Examining Manipulation in Regression Discontinuity Design

As we have mentioned, the main idea with Regression Discontinuity is that there should not be any difference in the people on either side of the cutoff. So a big part of RD analysis is to check whether this is actually true in our data. For example, the distributions of our variables should be the same on both sides of the cutoff. If people choose which side of the cutoff in order to influence the outcome, then we might worry that people on either side of the cutoff are not comparable.

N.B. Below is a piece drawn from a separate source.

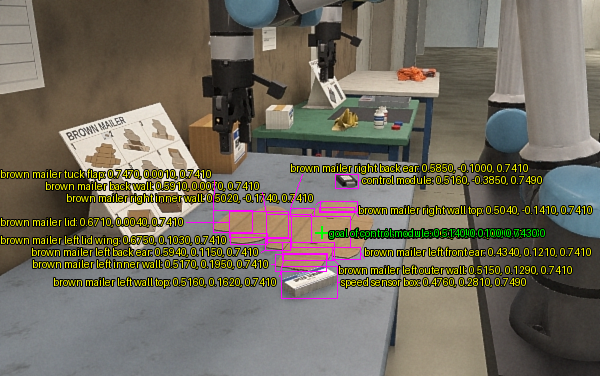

Let's look at this by revisiting the NBA data we used before in previous exercises. In that data, we saw that teams that are losing by 1 or 2 points at halftime end up winning the games a lot more than you would expect. If the coaches and players know this is true, they might try to manipulate the score so that they are the ones losing by 1 or 2 at halftime (perhaps because they read that research paper published in Management Science!). If we look at a density plot of our data, we would see this as a kind of lump in the distribution on one side next to the cutoff, instead of a smooth curve in our data density.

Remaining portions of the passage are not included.